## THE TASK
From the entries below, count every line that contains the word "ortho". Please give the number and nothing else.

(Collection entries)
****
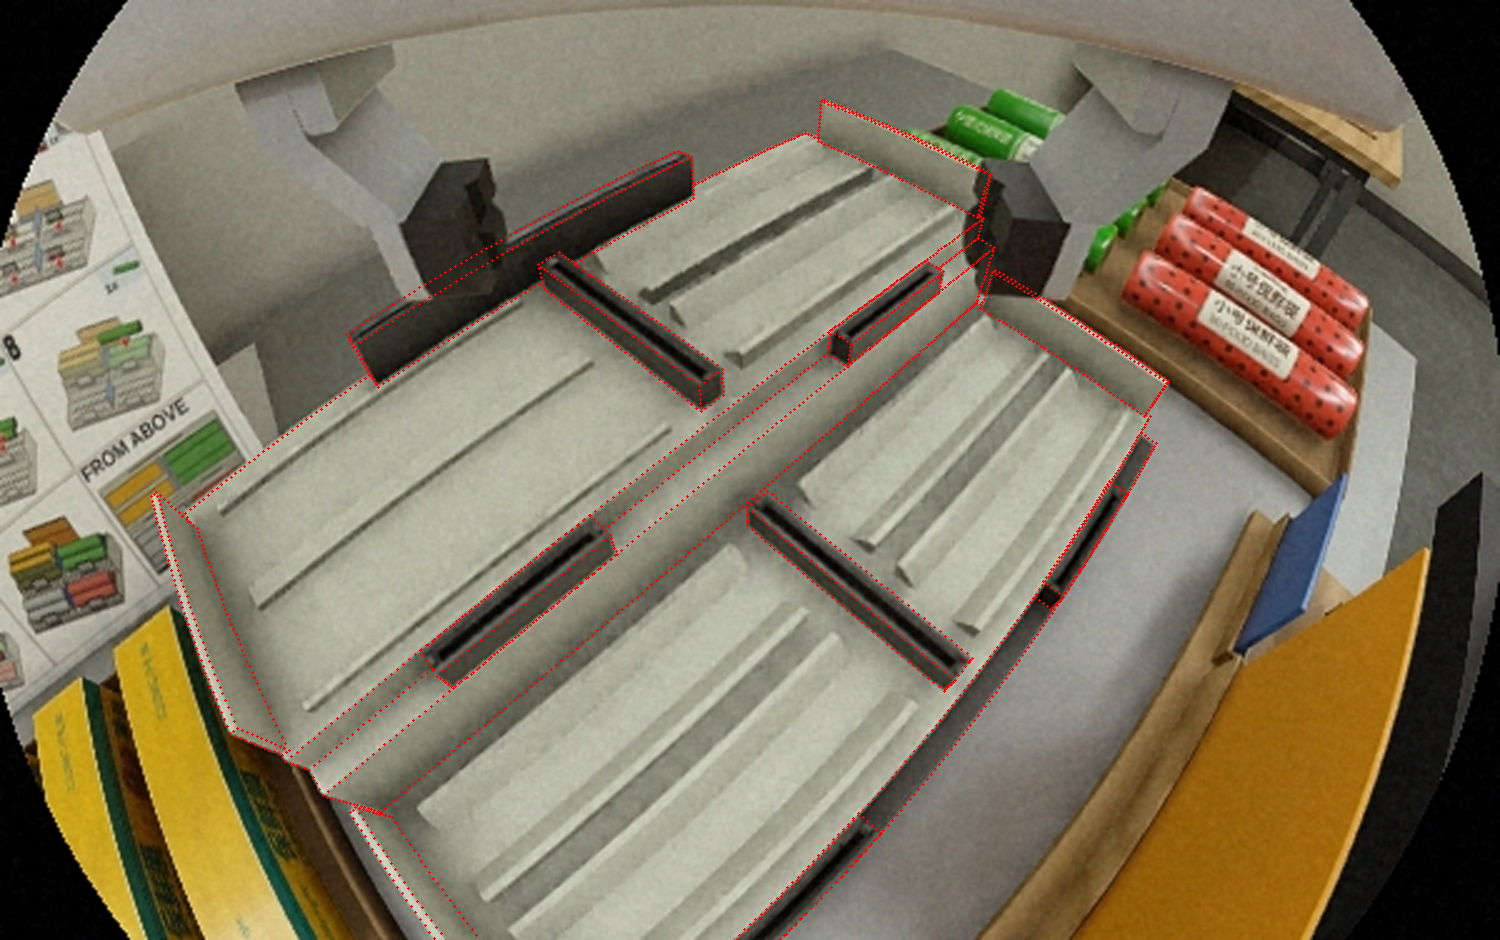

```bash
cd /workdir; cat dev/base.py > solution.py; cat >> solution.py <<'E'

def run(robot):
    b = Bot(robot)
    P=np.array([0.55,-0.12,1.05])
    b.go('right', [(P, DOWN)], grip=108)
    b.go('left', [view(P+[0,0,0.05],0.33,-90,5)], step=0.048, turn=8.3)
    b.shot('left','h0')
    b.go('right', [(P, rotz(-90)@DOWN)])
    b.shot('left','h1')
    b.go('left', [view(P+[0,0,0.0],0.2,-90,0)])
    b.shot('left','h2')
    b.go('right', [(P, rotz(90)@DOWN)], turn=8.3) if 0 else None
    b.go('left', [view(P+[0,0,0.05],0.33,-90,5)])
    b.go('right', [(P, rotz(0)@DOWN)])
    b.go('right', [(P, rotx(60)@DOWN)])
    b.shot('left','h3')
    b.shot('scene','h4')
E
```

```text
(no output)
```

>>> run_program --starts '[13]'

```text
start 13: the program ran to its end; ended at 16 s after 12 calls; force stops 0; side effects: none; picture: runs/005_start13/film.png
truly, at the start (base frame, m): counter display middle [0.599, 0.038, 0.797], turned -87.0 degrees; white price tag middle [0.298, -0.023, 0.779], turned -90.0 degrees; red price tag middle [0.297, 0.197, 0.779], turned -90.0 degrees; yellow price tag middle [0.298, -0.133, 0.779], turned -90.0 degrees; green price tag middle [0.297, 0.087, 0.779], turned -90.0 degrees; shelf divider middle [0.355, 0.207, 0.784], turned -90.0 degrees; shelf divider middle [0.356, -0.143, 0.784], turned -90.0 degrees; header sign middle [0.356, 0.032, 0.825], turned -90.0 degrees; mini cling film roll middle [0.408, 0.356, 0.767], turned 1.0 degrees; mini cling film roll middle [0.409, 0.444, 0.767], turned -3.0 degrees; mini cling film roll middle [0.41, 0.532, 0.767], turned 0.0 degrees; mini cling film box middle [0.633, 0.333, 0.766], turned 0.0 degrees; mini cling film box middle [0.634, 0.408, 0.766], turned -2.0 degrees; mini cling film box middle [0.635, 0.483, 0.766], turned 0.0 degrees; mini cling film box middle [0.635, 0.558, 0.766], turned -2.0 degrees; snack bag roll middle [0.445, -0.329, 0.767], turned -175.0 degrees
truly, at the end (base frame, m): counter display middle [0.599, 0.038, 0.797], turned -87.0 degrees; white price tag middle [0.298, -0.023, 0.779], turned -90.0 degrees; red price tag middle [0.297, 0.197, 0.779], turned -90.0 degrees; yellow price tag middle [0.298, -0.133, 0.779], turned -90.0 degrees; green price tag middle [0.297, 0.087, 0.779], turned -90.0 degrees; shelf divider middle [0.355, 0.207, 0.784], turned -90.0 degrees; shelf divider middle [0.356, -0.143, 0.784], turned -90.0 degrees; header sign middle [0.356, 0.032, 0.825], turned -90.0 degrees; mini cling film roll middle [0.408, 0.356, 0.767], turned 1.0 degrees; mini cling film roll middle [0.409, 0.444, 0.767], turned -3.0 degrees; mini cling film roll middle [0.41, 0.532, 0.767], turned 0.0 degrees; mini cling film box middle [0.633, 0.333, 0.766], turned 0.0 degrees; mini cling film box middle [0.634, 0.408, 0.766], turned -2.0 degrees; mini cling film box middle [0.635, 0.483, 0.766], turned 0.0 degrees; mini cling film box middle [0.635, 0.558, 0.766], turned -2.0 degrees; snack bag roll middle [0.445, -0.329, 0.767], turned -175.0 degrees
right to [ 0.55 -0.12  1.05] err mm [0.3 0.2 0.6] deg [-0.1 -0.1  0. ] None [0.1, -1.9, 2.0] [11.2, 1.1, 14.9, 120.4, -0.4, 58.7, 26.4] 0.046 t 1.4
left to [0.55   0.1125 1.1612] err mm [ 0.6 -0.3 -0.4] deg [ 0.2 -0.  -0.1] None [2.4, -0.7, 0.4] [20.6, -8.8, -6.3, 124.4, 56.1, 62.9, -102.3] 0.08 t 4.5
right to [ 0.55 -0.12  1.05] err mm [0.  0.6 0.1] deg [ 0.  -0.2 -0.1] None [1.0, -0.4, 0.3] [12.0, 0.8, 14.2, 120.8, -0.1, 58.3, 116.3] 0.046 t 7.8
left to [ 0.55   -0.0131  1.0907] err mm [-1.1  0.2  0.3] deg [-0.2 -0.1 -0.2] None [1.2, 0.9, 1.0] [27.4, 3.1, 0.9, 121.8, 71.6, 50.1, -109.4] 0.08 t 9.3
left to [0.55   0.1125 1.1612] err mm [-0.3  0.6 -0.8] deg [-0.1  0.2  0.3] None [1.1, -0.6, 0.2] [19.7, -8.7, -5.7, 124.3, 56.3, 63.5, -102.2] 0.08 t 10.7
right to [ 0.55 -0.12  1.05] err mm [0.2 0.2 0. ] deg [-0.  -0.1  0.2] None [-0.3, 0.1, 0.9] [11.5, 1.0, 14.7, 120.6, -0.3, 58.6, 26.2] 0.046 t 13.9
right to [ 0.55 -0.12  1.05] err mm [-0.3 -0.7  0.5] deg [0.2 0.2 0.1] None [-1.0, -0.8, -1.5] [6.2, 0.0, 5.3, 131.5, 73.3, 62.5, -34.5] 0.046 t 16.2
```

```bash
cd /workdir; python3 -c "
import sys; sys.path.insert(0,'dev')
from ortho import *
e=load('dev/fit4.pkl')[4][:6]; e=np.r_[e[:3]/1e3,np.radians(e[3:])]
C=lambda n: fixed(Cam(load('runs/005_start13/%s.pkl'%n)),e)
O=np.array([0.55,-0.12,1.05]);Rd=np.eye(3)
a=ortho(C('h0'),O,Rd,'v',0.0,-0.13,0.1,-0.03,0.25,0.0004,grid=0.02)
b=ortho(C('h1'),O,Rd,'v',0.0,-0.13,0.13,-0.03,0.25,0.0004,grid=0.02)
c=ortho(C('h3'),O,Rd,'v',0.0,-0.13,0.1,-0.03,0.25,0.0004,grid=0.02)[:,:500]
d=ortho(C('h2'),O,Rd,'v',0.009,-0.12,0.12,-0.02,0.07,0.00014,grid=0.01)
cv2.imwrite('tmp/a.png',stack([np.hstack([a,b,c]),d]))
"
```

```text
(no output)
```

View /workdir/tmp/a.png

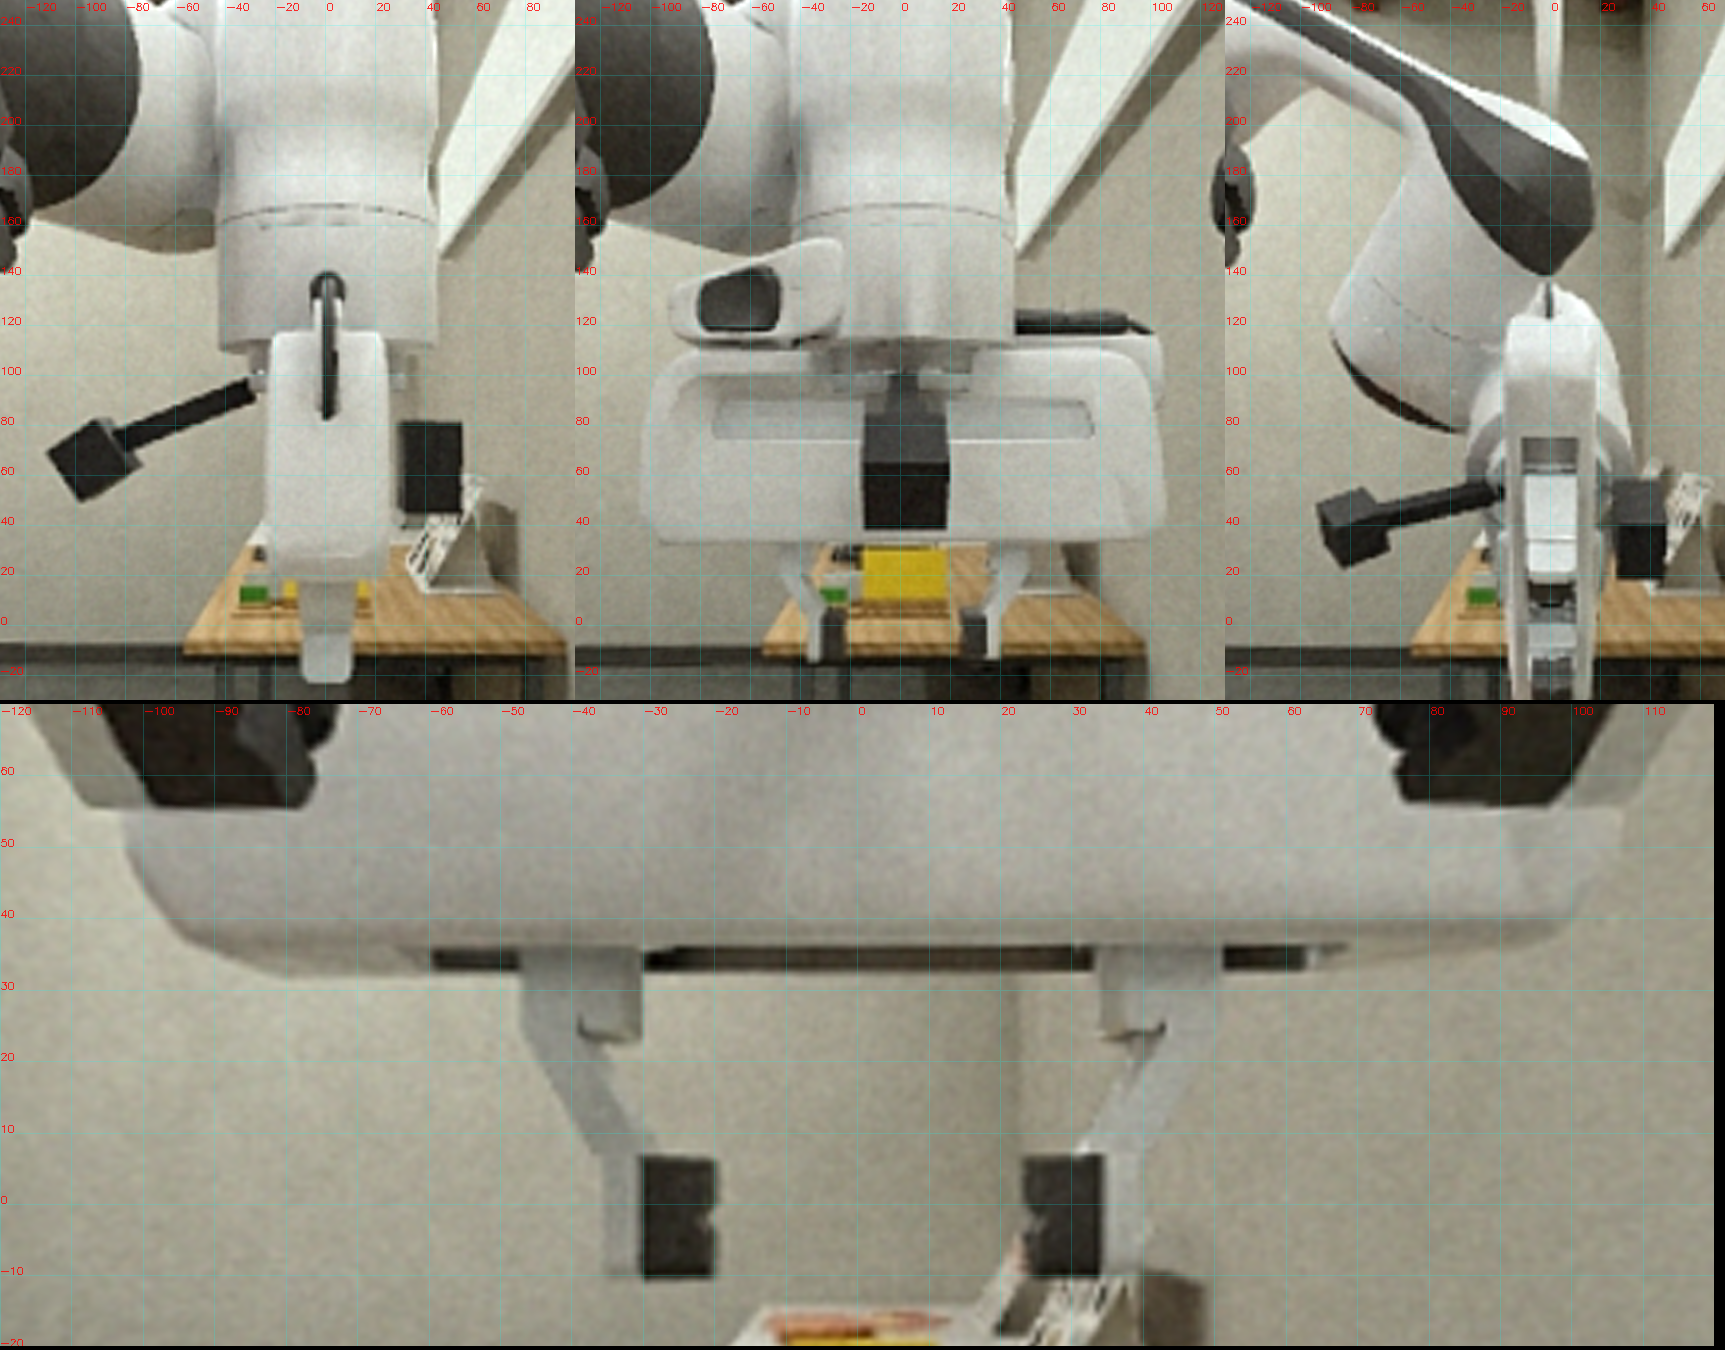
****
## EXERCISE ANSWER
5